Nieuw in tabel 2 is Jacob de Haan. Hij is ‘Jean Monnet professor of European Economic Integration’ in Groningen, en heeft zich met
name bezig gehouden met (de geloofwaardigheid van) budgettair beleid, alsmede de rol van instituties, met name (de onafhankelijkheid
van) centrale banken. Voor hem geldt min of meer hetzelfde als voor Kremers: de belangstelling voor het vakgebied (en daarmee voor zijn
publicaties) zal de komende tijd alleen maar toenemen.
tabel 3 kent twee nieuwkomers: Bart Nooteboom en Erik Bartelsman. Eerstgenoemde is hoogleraar bedrijfskunde in Groningen, waar hij
zich onder meer bezig houdt met de Organisatie van ondernemingen en markten op basis van de transactiekostenbenadering. Bartelsman
is micro-econoom van origine. Zijn specialiteit wordt gevormd door de ontwikkelingen van (arbeids)productiviteit, met name in relatie tot
schaalvoordelen en externe effecten.
Tot besluit
Citatie-analyse zal wel altijd verguisd en aanbeden blijven. Aan veel economische faculteiten van de Nederlandse universiteiten wordt
meer en meer bezuinigd. Veel te veel ontslagen vallen op basis van anciënniteit. Veel te weinig spelen geleverde wetenschappelijke
prestaties hierbij een rol.
Zonder het belang van onderwijstaken te willen bagatelliseren, en zonder de pretentie te hebben een feilloze meetlat te hebben
geconstrueerd, hopen wij dat onze economen top-30 een bijdrage kan leveren aan het zichtbaar maken van wetenschappelijke prestaties

1 H.P. van Dalen, De kwaliteit van Nederlandse onderzoekers, ESB, 21-28 december 1994, blz. 1168-1171.

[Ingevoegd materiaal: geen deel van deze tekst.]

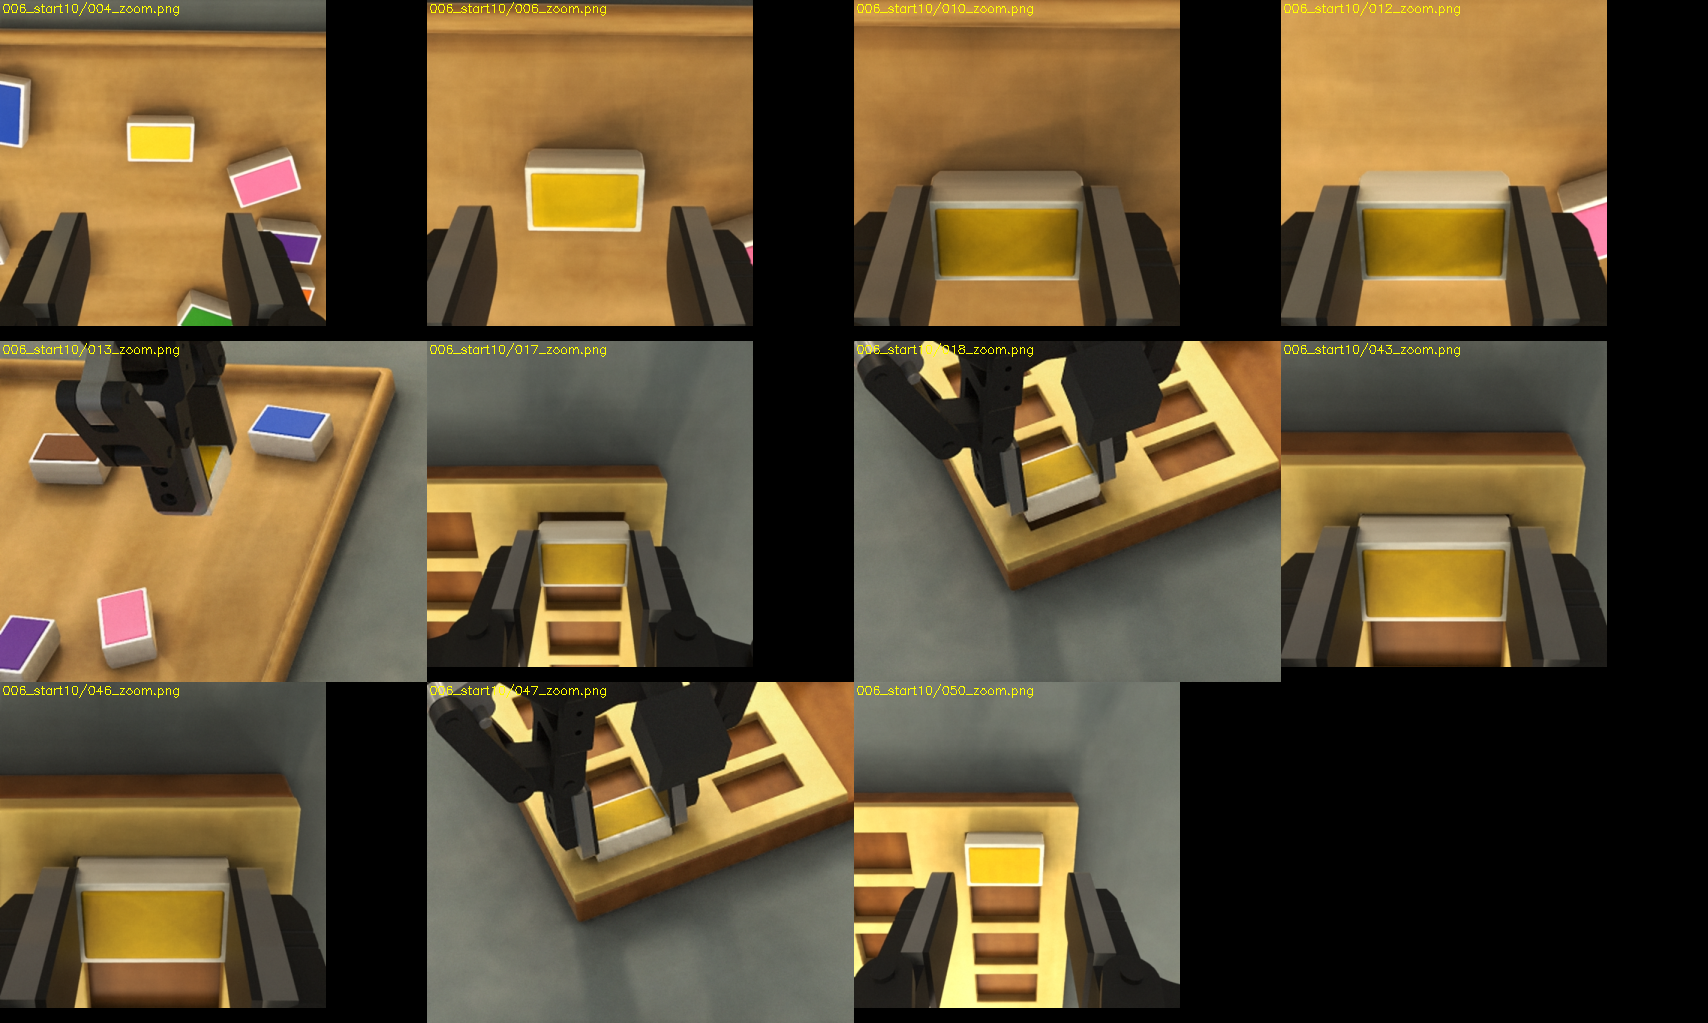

2 Ook dan blijven er overigens nog een aantal discussiepodia buiten beschouwing, zoals de opiniepagina’s van de landelijke dagbladen,
de ‘wetenschappelijke’ tijdschriften van de politieke partijen, en zelfs enige literaire tijdschriften zoals Tirade en Hollands Maandblad.
3 De jong overleden Aldi Hagenaars (EUR) is de enige vrouw die ooit op de lijst heeft gestaan, in 1992.
4 L. van der Geest, De Nederlandse economen top-30, ESB, 16 december 1992, blz. 1217-1219.